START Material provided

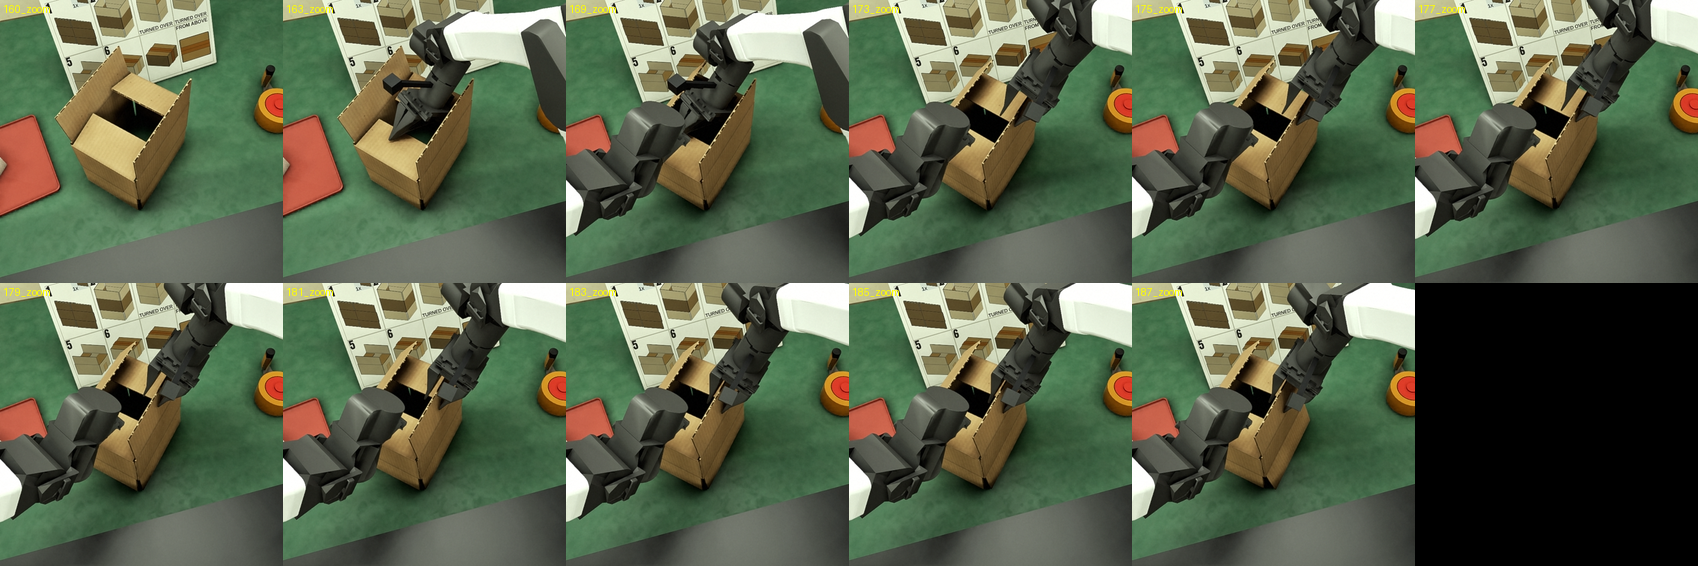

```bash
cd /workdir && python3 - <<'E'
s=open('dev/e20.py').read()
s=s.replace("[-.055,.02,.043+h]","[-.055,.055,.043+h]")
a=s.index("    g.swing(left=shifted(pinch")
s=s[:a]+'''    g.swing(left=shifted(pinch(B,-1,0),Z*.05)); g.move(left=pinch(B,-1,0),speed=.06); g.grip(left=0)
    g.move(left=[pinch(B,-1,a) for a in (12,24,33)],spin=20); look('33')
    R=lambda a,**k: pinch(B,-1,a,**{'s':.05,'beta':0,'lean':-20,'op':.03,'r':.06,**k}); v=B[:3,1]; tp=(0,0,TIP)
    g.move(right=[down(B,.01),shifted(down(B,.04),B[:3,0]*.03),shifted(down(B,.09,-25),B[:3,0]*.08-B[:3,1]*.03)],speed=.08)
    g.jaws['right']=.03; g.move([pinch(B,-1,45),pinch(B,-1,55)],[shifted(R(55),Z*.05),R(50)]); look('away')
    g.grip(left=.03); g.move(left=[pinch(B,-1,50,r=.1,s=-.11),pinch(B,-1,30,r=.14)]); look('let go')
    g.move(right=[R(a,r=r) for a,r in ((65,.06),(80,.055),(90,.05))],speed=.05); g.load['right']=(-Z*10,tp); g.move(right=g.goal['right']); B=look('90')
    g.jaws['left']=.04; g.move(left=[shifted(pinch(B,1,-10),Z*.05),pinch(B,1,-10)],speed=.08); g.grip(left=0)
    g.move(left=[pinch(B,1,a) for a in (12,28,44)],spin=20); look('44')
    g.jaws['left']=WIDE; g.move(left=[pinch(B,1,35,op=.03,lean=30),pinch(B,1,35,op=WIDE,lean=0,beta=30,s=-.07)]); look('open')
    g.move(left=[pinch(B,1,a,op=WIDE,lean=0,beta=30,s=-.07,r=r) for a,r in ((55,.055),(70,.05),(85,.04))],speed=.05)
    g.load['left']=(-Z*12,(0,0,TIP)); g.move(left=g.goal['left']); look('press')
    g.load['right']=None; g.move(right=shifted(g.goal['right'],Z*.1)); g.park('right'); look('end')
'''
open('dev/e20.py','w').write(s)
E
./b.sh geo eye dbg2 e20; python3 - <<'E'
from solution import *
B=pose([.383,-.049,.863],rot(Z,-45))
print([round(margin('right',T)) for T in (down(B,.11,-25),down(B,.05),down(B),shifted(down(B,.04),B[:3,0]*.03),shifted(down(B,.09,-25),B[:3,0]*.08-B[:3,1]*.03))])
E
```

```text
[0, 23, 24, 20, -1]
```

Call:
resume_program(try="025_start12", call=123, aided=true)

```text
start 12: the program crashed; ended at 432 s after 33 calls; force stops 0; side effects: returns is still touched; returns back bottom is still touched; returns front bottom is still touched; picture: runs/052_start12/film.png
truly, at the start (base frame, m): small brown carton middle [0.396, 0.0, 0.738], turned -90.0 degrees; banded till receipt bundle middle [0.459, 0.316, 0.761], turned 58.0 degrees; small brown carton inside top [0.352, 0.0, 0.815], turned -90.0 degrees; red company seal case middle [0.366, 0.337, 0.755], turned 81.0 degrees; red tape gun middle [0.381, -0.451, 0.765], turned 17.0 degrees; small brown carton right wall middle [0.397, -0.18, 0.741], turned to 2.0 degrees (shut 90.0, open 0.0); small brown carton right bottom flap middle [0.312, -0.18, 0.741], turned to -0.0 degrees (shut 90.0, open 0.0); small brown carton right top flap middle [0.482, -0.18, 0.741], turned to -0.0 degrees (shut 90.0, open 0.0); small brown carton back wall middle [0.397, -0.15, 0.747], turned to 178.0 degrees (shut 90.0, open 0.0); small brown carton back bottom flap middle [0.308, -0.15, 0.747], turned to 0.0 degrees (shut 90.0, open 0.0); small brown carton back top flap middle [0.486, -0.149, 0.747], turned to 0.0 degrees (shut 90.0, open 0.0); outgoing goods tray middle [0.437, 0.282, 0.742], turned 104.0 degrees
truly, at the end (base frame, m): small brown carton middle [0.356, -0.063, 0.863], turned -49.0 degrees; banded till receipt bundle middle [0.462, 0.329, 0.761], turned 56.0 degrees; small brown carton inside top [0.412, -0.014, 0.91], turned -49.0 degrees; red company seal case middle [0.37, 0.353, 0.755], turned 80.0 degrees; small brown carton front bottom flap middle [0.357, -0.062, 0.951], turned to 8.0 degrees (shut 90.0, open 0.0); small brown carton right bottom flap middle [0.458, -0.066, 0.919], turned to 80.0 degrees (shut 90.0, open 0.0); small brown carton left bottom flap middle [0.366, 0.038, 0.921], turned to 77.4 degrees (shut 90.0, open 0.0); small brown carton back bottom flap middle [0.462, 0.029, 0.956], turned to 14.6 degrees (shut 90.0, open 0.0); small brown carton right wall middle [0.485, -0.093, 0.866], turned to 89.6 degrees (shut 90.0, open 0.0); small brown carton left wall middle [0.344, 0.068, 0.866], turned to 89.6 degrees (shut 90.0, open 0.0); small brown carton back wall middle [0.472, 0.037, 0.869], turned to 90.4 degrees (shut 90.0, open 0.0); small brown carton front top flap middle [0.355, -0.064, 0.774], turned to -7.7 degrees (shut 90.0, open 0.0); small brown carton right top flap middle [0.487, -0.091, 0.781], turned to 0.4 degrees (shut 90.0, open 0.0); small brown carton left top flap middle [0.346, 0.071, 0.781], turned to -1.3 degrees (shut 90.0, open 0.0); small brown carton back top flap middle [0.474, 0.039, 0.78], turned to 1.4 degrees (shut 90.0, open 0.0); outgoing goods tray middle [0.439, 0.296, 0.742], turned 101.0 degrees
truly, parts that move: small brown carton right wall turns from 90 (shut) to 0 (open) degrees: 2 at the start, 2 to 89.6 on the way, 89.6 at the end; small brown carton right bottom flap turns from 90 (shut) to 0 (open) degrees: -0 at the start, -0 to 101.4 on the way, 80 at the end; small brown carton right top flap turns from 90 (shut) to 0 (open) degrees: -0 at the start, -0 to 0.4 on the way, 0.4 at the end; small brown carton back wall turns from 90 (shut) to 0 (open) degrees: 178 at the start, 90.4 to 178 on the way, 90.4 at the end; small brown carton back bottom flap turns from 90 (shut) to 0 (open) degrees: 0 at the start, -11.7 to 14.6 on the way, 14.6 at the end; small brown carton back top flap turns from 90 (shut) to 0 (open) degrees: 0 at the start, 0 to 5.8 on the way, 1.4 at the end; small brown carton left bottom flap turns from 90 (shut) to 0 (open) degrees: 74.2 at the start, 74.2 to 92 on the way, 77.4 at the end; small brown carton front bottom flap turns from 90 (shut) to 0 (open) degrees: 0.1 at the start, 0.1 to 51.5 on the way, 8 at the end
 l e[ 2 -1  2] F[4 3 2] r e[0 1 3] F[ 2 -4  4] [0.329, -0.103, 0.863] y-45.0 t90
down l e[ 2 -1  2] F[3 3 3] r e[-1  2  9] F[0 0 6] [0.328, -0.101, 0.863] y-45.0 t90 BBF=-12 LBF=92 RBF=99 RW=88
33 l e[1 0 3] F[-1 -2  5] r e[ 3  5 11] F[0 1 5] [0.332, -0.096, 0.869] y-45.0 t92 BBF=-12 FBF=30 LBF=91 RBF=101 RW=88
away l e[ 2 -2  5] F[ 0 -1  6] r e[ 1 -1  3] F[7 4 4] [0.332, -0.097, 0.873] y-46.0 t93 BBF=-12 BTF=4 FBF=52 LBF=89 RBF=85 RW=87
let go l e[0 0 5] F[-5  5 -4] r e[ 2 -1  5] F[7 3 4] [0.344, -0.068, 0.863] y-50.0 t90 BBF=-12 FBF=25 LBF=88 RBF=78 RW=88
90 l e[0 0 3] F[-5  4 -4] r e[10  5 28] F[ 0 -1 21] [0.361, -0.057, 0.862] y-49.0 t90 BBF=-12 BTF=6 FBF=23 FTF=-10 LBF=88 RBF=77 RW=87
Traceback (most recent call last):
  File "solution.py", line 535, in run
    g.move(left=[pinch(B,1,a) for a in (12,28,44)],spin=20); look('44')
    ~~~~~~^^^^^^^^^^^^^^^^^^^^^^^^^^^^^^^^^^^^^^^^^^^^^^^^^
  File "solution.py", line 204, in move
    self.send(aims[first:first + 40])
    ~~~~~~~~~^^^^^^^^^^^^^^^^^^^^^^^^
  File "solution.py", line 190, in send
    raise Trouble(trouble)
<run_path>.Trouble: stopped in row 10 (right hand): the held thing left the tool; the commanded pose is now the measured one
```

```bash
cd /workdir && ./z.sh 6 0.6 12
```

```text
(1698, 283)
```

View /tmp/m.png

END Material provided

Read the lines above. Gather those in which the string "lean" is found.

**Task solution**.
    R=lambda a,**k: pinch(B,-1,a,**{'s':.05,'beta':0,'lean':-20,'op':.03,'r':.06,**k}); v=B[:3,1]; tp=(0,0,TIP)
    g.jaws['left']=WIDE; g.move(left=[pinch(B,1,35,op=.03,lean=30),pinch(B,1,35,op=WIDE,lean=0,beta=30,s=-.07)]); look('open')
    g.move(left=[pinch(B,1,a,op=WIDE,lean=0,beta=30,s=-.07,r=r) for a,r in ((55,.055),(70,.05),(85,.04))],speed=.05)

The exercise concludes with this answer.